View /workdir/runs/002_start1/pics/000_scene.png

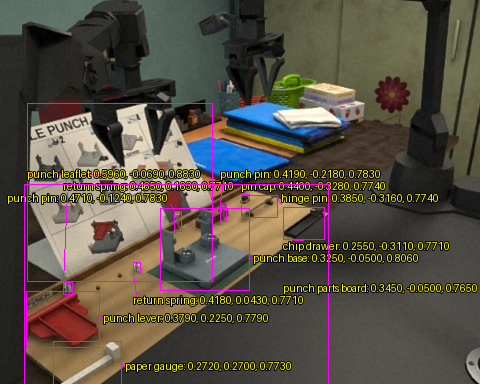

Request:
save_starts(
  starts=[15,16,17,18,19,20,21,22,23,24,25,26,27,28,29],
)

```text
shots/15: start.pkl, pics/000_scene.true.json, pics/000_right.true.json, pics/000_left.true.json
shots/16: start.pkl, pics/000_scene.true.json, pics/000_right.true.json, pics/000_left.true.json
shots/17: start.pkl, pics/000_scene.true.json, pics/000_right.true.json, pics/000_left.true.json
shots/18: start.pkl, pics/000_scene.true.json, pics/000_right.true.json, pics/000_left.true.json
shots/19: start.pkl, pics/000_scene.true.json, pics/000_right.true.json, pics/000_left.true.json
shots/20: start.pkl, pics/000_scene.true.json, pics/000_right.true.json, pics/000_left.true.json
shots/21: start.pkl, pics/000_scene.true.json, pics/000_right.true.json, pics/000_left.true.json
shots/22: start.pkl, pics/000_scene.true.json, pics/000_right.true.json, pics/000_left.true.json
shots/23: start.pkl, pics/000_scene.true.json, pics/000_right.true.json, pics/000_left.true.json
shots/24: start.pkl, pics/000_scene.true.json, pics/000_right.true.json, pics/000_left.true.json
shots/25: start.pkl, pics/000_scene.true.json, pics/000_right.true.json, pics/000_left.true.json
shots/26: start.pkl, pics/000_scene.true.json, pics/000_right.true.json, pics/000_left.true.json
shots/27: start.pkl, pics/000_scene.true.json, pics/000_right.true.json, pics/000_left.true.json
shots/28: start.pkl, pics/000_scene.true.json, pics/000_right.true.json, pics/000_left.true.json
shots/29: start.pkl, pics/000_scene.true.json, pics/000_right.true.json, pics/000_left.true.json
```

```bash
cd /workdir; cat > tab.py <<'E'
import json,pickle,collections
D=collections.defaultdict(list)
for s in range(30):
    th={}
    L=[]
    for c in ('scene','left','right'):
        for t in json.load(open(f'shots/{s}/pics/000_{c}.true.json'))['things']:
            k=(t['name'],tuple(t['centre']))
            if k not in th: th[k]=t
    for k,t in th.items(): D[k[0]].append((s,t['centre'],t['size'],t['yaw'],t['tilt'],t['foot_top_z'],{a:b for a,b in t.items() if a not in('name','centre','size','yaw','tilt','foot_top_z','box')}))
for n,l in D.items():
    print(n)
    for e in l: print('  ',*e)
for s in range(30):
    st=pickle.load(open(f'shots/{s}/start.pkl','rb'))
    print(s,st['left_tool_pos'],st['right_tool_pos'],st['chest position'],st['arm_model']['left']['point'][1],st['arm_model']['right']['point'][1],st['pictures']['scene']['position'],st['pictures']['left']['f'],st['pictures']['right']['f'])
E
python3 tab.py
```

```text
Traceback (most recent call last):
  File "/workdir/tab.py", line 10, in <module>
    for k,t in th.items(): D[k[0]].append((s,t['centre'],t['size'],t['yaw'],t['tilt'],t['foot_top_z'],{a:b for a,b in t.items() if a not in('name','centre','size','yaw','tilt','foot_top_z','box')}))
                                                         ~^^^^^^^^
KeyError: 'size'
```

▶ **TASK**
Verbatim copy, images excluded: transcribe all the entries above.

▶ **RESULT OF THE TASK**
View /workdir/runs/002_start1/pics/000_scene.png


Request:
save_starts(
  starts=[15,16,17,18,19,20,21,22,23,24,25,26,27,28,29],
)

```text
shots/15: start.pkl, pics/000_scene.true.json, pics/000_right.true.json, pics/000_left.true.json
shots/16: start.pkl, pics/000_scene.true.json, pics/000_right.true.json, pics/000_left.true.json
shots/17: start.pkl, pics/000_scene.true.json, pics/000_right.true.json, pics/000_left.true.json
shots/18: start.pkl, pics/000_scene.true.json, pics/000_right.true.json, pics/000_left.true.json
shots/19: start.pkl, pics/000_scene.true.json, pics/000_right.true.json, pics/000_left.true.json
shots/20: start.pkl, pics/000_scene.true.json, pics/000_right.true.json, pics/000_left.true.json
shots/21: start.pkl, pics/000_scene.true.json, pics/000_right.true.json, pics/000_left.true.json
shots/22: start.pkl, pics/000_scene.true.json, pics/000_right.true.json, pics/000_left.true.json
shots/23: start.pkl, pics/000_scene.true.json, pics/000_right.true.json, pics/000_left.true.json
shots/24: start.pkl, pics/000_scene.true.json, pics/000_right.true.json, pics/000_left.true.json
shots/25: start.pkl, pics/000_scene.true.json, pics/000_right.true.json, pics/000_left.true.json
shots/26: start.pkl, pics/000_scene.true.json, pics/000_right.true.json, pics/000_left.true.json
shots/27: start.pkl, pics/000_scene.true.json, pics/000_right.true.json, pics/000_left.true.json
shots/28: start.pkl, pics/000_scene.true.json, pics/000_right.true.json, pics/000_left.true.json
shots/29: start.pkl, pics/000_scene.true.json, pics/000_right.true.json, pics/000_left.true.json
```

```bash
cd /workdir; cat > tab.py <<'E'
import json,pickle,collections
D=collections.defaultdict(list)
for s in range(30):
    th={}
    L=[]
    for c in ('scene','left','right'):
        for t in json.load(open(f'shots/{s}/pics/000_{c}.true.json'))['things']:
            k=(t['name'],tuple(t['centre']))
            if k not in th: th[k]=t
    for k,t in th.items(): D[k[0]].append((s,t['centre'],t['size'],t['yaw'],t['tilt'],t['foot_top_z'],{a:b for a,b in t.items() if a not in('name','centre','size','yaw','tilt','foot_top_z','box')}))
for n,l in D.items():
    print(n)
    for e in l: print('  ',*e)
for s in range(30):
    st=pickle.load(open(f'shots/{s}/start.pkl','rb'))
    print(s,st['left_tool_pos'],st['right_tool_pos'],st['chest position'],st['arm_model']['left']['point'][1],st['arm_model']['right']['point'][1],st['pictures']['scene']['position'],st['pictures']['left']['f'],st['pictures']['right']['f'])
E
python3 tab.py
```

```text
Traceback (most recent call last):
  File "/workdir/tab.py", line 10, in <module>
    for k,t in th.items(): D[k[0]].append((s,t['centre'],t['size'],t['yaw'],t['tilt'],t['foot_top_z'],{a:b for a,b in t.items() if a not in('name','centre','size','yaw','tilt','foot_top_z','box')}))
                                                         ~^^^^^^^^
KeyError: 'size'
```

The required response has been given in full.